When you live in a society that places celebrities on a pedestal, it's easy to forget that they are actual human beings, with human feelings. Case in point: Iggy Azalea, who received such a tremendous wave of backlash over alleged “cultural appropriation” last year (among various other complaints) that she actually considered ending her life, as she told Los Angeles radio station Power 106 in an interview Friday:

“There were times when I just wanted to quit life, the whole thing,” said Azalea, who added, after being asked directly whether she ever felt suicidal: “Sometimes I did. Sometimes I would drive through the canyons to get to my horses and I would be like, ‘What if I just kept driving off the canyon?” Sometimes I would feel like that.”

Cultural critiques of Azalea's work are a valid and welcome part of the increasingly-mainstream conversation around appropriation — I'm not personally a fan of her music —  but there was something incredibly off-putting about the meanspiritedness of the backlash against the rapper, who went from record-setting hitmaker to pariah in the span of only a couple of years. The arguable nadir arrived in May of last year, when Azalea called off her first-ever arena tour due to what some alleged to be low ticket sales (Azalea herself cited a “creative change of heart” for the cancellation).
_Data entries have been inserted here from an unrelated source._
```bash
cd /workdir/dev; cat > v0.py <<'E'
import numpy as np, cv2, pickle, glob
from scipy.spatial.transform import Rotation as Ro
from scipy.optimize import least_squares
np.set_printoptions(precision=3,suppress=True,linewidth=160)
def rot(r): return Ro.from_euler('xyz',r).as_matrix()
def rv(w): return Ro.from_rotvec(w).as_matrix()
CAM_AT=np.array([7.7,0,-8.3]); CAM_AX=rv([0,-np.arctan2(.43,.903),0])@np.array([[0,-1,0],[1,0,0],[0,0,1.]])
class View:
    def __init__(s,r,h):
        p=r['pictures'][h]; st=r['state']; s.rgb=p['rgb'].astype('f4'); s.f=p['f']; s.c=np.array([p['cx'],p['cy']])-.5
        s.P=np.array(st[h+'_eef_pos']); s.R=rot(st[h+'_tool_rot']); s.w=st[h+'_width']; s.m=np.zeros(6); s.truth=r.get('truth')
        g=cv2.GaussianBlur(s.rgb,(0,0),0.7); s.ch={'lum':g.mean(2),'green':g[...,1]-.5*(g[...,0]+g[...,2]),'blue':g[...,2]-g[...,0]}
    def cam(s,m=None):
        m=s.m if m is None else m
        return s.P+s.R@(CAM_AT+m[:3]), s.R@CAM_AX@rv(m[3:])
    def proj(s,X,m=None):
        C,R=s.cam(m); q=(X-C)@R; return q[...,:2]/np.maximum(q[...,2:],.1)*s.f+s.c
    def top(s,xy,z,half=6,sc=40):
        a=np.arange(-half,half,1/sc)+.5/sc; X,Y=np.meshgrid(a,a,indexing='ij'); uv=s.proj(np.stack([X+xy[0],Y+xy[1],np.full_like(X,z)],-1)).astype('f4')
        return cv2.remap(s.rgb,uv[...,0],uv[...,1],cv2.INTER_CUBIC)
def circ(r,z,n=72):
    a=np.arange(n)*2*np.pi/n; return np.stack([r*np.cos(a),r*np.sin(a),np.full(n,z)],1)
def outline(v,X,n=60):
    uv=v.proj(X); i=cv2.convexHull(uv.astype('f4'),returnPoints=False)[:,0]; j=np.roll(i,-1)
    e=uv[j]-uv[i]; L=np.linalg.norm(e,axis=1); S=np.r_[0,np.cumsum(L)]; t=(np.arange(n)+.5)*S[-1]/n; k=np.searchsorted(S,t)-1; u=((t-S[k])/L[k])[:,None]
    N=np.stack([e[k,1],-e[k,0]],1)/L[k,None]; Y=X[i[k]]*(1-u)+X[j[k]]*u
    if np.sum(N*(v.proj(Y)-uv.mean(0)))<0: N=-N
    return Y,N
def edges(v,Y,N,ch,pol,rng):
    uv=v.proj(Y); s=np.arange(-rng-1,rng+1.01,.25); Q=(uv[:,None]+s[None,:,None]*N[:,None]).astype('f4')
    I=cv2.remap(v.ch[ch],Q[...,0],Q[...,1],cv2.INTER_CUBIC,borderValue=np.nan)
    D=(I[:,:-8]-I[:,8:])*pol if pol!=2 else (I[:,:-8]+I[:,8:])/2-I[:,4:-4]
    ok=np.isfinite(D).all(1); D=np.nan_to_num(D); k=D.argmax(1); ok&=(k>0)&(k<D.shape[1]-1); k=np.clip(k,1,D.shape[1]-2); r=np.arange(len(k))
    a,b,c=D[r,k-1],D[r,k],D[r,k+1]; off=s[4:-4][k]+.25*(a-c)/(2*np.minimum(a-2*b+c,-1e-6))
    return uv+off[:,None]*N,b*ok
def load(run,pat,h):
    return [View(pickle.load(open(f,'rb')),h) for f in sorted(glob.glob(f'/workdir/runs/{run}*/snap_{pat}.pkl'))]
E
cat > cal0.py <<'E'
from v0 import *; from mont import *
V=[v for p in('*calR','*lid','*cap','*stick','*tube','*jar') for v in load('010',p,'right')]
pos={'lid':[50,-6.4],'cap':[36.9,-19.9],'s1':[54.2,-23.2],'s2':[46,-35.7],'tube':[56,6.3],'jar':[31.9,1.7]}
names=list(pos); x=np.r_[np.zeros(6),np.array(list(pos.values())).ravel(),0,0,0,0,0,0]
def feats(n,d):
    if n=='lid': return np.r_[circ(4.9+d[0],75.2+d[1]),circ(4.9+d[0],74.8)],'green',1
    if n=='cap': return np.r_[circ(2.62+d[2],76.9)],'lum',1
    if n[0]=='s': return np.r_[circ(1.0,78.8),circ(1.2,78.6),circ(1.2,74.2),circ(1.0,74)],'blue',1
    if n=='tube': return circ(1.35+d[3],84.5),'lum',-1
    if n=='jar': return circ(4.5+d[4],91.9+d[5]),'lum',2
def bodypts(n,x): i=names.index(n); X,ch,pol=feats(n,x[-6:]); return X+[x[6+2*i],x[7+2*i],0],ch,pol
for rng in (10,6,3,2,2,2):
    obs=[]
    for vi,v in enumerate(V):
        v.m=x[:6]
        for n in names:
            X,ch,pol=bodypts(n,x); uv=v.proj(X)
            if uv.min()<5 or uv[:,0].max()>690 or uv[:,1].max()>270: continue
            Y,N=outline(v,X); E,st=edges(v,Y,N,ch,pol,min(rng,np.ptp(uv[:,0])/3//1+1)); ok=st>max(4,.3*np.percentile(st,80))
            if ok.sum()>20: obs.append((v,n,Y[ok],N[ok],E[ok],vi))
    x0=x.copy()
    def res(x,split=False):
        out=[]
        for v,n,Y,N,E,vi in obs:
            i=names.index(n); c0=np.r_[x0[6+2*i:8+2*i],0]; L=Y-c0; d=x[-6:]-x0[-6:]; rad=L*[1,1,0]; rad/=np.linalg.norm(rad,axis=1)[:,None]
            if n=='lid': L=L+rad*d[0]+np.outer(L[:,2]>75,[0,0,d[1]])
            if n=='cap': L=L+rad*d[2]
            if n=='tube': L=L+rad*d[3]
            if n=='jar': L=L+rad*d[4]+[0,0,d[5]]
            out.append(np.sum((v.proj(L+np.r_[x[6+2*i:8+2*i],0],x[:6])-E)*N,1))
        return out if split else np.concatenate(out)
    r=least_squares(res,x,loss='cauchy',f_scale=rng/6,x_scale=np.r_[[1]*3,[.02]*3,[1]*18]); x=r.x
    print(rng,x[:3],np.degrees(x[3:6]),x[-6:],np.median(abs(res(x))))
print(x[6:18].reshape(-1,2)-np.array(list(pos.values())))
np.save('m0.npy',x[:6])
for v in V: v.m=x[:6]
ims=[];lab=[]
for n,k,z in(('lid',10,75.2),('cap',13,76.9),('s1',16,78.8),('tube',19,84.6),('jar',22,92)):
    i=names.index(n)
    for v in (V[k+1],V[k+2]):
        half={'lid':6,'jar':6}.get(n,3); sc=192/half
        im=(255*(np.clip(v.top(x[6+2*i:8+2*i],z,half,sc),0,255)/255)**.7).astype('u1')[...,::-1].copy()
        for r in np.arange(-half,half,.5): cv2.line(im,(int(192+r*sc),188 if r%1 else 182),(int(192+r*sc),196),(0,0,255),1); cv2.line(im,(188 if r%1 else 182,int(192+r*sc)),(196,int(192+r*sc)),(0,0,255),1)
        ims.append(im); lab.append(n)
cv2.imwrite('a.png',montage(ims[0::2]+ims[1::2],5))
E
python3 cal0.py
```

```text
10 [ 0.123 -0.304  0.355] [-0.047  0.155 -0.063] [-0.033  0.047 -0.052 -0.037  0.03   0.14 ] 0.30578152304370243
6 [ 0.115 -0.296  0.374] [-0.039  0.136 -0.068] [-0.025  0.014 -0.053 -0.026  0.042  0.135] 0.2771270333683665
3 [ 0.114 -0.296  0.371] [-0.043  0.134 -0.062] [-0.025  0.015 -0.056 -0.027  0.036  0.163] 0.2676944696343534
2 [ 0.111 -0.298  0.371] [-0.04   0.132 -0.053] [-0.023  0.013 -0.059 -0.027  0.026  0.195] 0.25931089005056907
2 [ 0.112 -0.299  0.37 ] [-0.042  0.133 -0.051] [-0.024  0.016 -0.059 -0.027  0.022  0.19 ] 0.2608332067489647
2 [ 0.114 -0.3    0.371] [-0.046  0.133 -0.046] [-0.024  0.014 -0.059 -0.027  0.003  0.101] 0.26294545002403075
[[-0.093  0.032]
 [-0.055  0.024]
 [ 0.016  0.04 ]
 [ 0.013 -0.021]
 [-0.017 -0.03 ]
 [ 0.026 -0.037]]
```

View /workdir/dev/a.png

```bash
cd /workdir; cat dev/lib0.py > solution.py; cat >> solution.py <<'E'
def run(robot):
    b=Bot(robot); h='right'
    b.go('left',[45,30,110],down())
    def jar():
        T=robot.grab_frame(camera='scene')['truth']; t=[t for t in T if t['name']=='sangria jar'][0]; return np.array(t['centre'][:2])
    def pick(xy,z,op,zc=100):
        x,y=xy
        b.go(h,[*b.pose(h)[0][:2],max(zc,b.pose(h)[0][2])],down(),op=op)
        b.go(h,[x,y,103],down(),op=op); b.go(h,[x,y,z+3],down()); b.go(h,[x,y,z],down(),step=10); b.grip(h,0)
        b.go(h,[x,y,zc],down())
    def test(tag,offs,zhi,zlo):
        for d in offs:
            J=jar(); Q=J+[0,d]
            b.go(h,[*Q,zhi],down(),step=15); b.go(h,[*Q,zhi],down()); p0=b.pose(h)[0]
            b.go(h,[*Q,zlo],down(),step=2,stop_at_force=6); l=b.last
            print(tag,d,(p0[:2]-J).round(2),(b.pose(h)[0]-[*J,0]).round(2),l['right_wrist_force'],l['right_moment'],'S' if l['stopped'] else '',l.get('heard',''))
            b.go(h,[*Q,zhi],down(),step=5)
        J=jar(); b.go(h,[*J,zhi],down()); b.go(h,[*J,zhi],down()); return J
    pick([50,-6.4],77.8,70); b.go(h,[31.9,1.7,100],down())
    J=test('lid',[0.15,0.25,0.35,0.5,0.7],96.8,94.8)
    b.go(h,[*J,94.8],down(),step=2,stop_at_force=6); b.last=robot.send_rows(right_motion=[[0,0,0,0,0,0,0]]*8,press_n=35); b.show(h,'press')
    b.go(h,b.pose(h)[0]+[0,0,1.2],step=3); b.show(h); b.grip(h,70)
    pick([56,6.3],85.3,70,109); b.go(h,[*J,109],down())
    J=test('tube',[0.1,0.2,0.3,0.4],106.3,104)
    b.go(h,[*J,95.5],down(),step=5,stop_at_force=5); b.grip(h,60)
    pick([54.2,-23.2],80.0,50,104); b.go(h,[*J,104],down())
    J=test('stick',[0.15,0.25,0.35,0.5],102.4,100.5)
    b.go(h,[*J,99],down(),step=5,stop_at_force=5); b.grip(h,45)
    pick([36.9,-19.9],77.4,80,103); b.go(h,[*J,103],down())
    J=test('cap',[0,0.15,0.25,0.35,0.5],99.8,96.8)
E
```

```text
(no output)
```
“[There were] so many times that it was like, 'that's the lowest [things are going to get],” she told Power 106 of the bleak period. “And [then] it was like, no, no, we're going a little lower.”

It's one thing to criticize the work itself, but during the height of the backlash there was something personal and ugly about many of the attacks directed at Azalea (no doubt heightened by her gender, though that's a separate conversation). As she told Power during the interview, it didn't help that even the people around her began questioning — either overtly or covertly –whether her career was finished.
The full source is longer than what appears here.